NLRB v. Ingram, 17799.

Decision Date13 January 1960
Docket NumberNo. 17799.,17799.
PartiesNATIONAL LABOR RELATIONS BOARD, Petitioner, v. Forrest INGRAM and Ray Fechtel, a Partnership d/b/a Golden Rod Broilers, Respondent.
CourtU.S. Court of Appeals — Fifth Circuit

Margaret M. Farmer, Atty., Thomas J. McDermott, Associate Gen. Counsel, Marcel Mallet-Prevost, Asst. Gen. Counsel, Stuart Rothman, Gen. Counsel, Duane B. Beeson, Attys., N. L. R. B., Washington, D. C., for appellant.

Mark L. Taliaferro, C. V. Stelzenmuller, Birmingham, Ala., Finis E. St. John, Cullman, Ala., St. John & St. John, Cullman, Ala., Burr, McKamy, Moore & Thomas, Birmingham, Ala., of counsel, for respondent.

Before RIVES, Chief Judge, and HUTCHESON and CAMERON, Circuit Judges.

HUTCHESON, Circuit Judge.

In a brief decision and order, 122 NLRB, 135, the Board adopted the findings, conclusions and recommendation of the trial examiner and ordered the respondent: (1) to cease and desist from discharging employees or otherwise discriminating against them in their employment, because of their exercise of the right to self organization or to join labor organizations, and from in any other manner interfering with them in the exercise of that right; and (2) to reinstate and make whole J. D. Jones, Emma Hamrick, and Reba Sandlin. Here, seeking enforcement of its order, the Board insists that its findings and decision find full support in the evidence.

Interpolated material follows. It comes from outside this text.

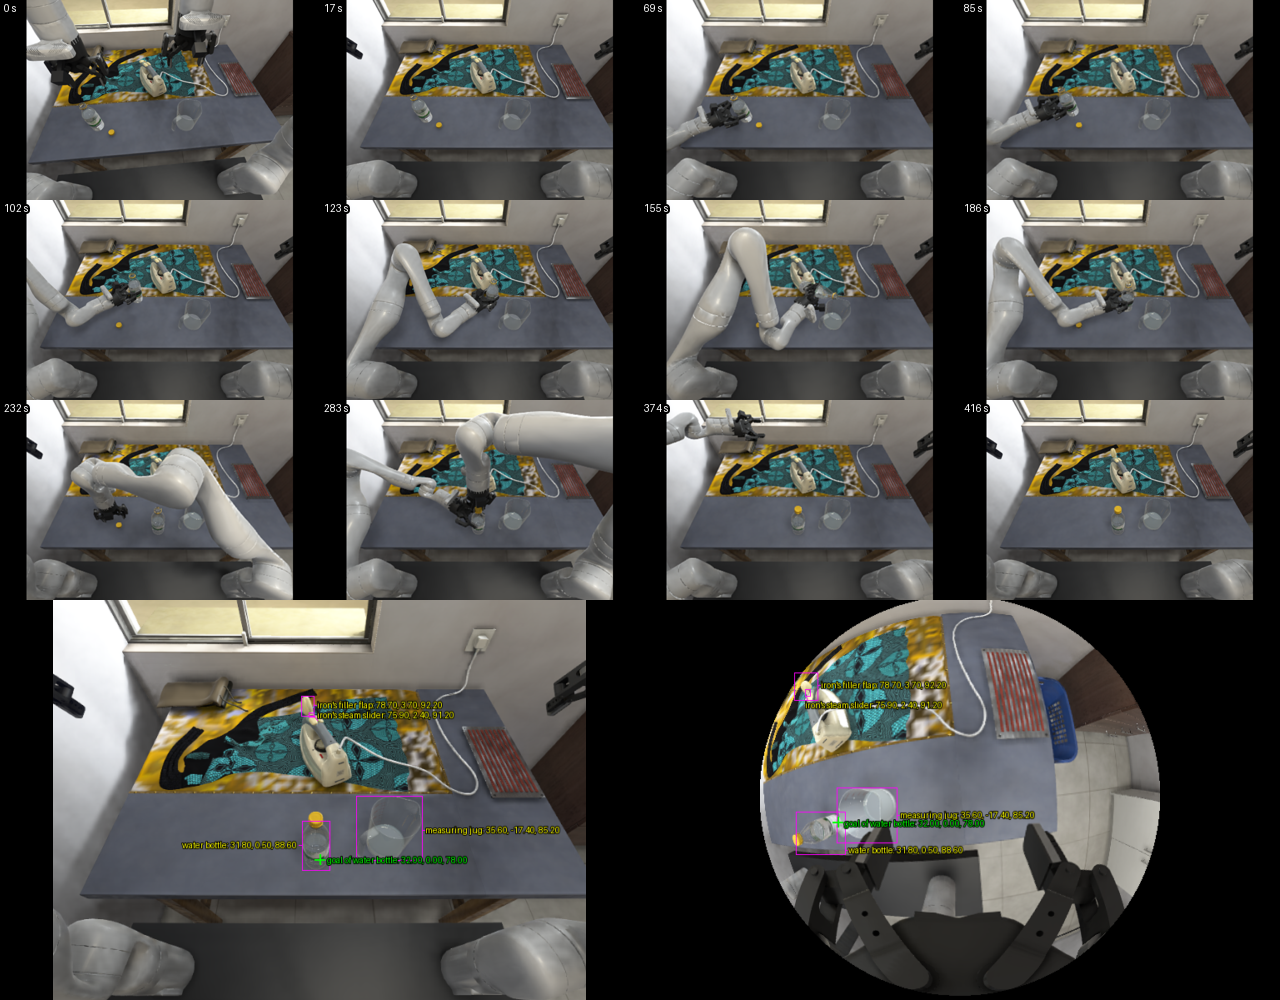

Respondent, assailing the order as (1) without jurisdictional basis,1 and (2) as without support in the evidence, vigorously resists its enforcement.

While we recognize the ability, sincerity, and earnestness with which the jurisdictional defenses are urged, we are of the clear opinion that none of them are well taken.

Agreeing with respondent's contention that the Board's jurisdiction will not be presumed but must be made to appear, we are unable to agree that jurisdiction was not clearly shown here, indeed we regard as far fetched the claim that jurisdiction was insufficiently alleged.

Its other grounds of attack on the jurisdiction are no better taken. The claim that, on this record, it must be held that the employees who filed the charges were not acting for themselves but were merely fronting for the union, is completely answered, we think, by what was done and said by this court in National Labor Relations Board v. Augusta Chemical Co., 5 Cir., 187 F.2d 63. Nothing in National Labor Relations Board v. Happ Bros., 5 Cir., 196 F.2d 195, 196 or National Labor Relations Board v. Alside Inc., 6 Cir., 192 F.2d 678, is at all to the contrary.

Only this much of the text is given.